Но несмотря на почти княжеское имя и отцовскую к нему любовь, Далянке, дочери знатного рода, брак с Хвалисом не сделал бы чести.

– Да вы-то чем меня лучше? – с гневом отвечал Хвалис на ее невысказанные намеки, и видно было, что он и сам много раз об этом думал. – Ты сама-то кто? Твоя мать – кривического рода, а отцовский род – из голяди! И Воловичи такие же! И сами Ратиславичи – или у нас голядок в роду нет? Все мы здесь полукровки – и ты, и я, и сам князь Вершина, отец мой! Так чем я хуже вас? Чем я хуже других? Хуже Люта?

– Это другое дело. Голядь этой землей искони владела, кривичи с ней уже не первый век в дружбе живут, мы с ними родня. А вы…

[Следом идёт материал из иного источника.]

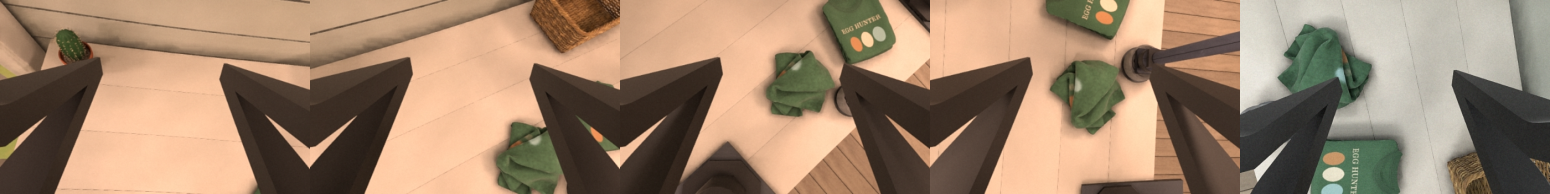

– Ну так и что же? – угрюмо отозвался Хвалис, с трудом одолев досаду. – Или я теперь не человек? Отец меня любит. Побольше иных любит, как будто ты не знаешь! Он меня в обиду не даст. И кто угрянским князем будет – тоже еще неизвестно. Так что смотри не прогадай.

– Ты князем думаешь быть? – изумилась Далянка.

– А что – не веришь?

– Да ты даже в бойниках не был!

Она сказала правду: когда Хвалису исполнилось двенадцать лет и ему пришел срок, как всем отрокам, уходить в Варгу, Замила не отпустила его. Твердила, что ее сын слишком слаб и не выживет в лесу без заботы родителей. У диких склавинов имелось много диких обычаев, и доверить этим обычаям свое любимое дитя она не соглашалась. Хвалис, хоть и был на самом деле не слабее прочих, не стал особенно спорить: в душе он опасался, что в лесу его просто убьют, выбрав подходящий случай. Ведь бывало порой, что бойники погибали: охота, походы, учебные схватки, да просто ссоры или шалости растущих парней, – очень многое в лесной жизни грозило безвременной смертью неопытным, незрелым, но вздорным, как все в этом возрасте, отрокам, предоставленным почти только самим себе. Разумеется, и варга, и десятники из числа «отреченных волков», и просто старшие, кто поумнее, следили за молодыми и старались предотвращать несчастные случаи, но в лесу никто не будет, как мать и нянька, ходить за ребенком и оберегать от малейшего беспокойства.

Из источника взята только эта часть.